The Wire creator David Simon says he won't film in Texas because of new abortion laws

In this July 30, 2015 file photo, producer David Simon appears during the "Show Me a Hero" panel at the HBO 2015 Summer TCA Tour in Beverly Hills, Calif. Simon and Fox News Channel host Sean Hannity are tossing vulgarities at each other on social media. Simon, who made “The Wire,” sent out a mocking tweet about Hannity hosting a Donald Trump town hall meeting about issues confronting black America. (Photo by Richard Shotwell/Invision/AP, File)
David Simon says he believes in a 'woman's right to choose'. Credit: AP

The creator of US crime drama The Wire has said he will not film his new non-fiction series in Texas after the state introduced a near-ban on abortions.

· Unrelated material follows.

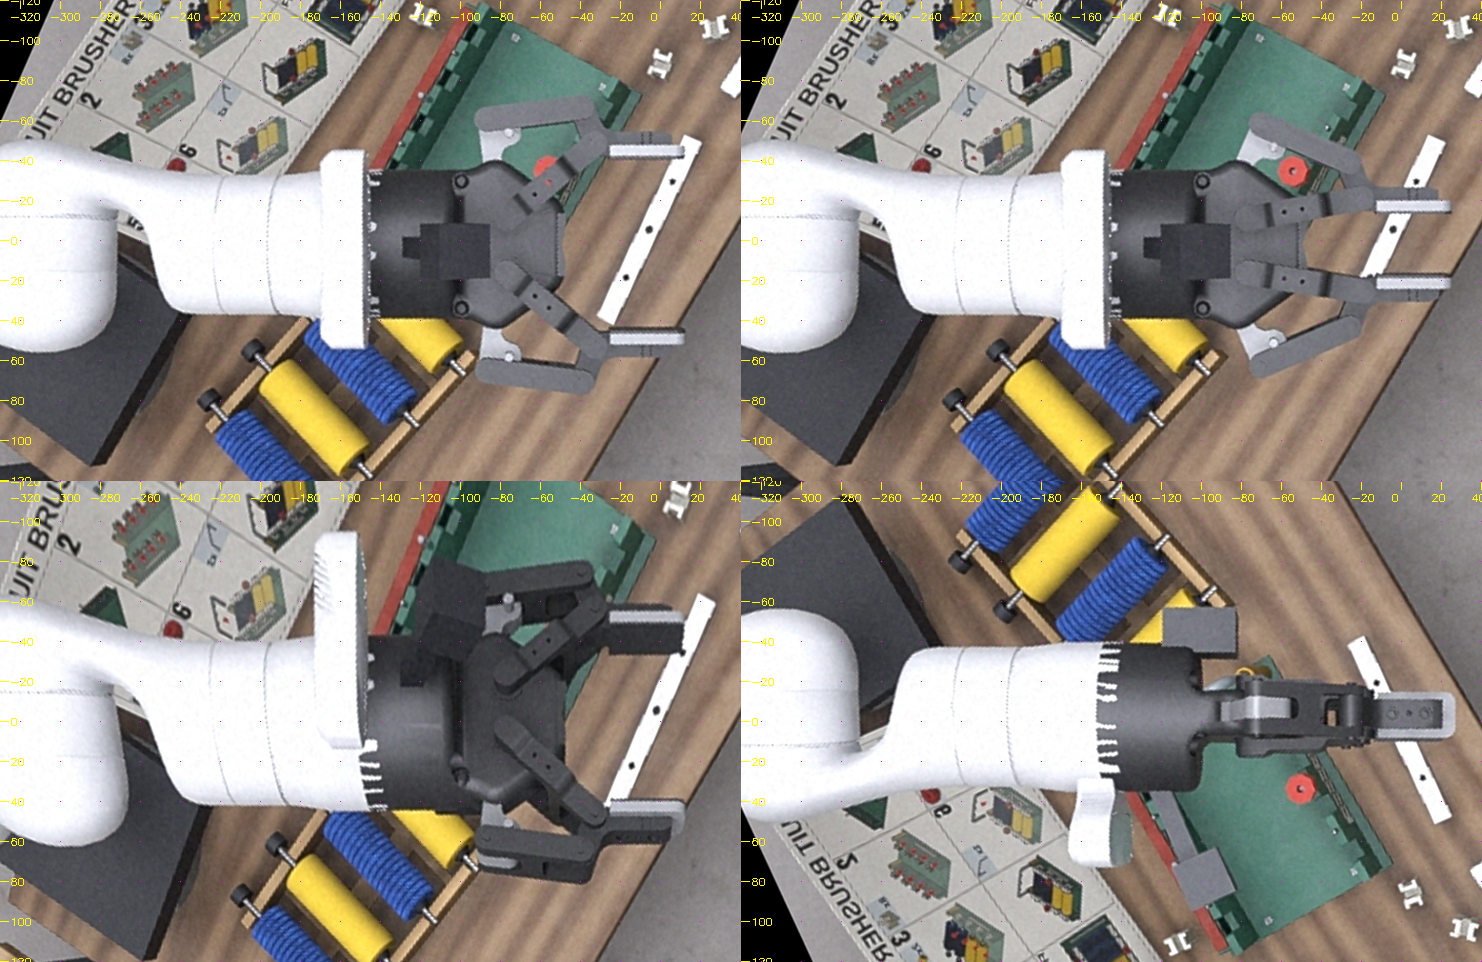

David Simon, who created the Emmy-nominated series set in Baltimore, said he "can’t and won’t ask female cast/crew to forgo civil liberties to film" in the state after it passed a law prohibiting abortions once a foetal heartbeat can be detected, usually around six weeks.

In a post on Twitter, Mr Simon said: "If an employer, this is beyond politics. I’m turning in scripts next month on an HBO non-fiction miniseries based on events in Texas, but I can’t and won’t ask female cast/crew to forgo civil liberties to film there. What else looks like Dallas/Ft. Worth?"

He continued: "My first obligation as an employer is to the people working on the production. I can’t ask them to locate in Texas and forgo civil liberties. Not ethical. Ever."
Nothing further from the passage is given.